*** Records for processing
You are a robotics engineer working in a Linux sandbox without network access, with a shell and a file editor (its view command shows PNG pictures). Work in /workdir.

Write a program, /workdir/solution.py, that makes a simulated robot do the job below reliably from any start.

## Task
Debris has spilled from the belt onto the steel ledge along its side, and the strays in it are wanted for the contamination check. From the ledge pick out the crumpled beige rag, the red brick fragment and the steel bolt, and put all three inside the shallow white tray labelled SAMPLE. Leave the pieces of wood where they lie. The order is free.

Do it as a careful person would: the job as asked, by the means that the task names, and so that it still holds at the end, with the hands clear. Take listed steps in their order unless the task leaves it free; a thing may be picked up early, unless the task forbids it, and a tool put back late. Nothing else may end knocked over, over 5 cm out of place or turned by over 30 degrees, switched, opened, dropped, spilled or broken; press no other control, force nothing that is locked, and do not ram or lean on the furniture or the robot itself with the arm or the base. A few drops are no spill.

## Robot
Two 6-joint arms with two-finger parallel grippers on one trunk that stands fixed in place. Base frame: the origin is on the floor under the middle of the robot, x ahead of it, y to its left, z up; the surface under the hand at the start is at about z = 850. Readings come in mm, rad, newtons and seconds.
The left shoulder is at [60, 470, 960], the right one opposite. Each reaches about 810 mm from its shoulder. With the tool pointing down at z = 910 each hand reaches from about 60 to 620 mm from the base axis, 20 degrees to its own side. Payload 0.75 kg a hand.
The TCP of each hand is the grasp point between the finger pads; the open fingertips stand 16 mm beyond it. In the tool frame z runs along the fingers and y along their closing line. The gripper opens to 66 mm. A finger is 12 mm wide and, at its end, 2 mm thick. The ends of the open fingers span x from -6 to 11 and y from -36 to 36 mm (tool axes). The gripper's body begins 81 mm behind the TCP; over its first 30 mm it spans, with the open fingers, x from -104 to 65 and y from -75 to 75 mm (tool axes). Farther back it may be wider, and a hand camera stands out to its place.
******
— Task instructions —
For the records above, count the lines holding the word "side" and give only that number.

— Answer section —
2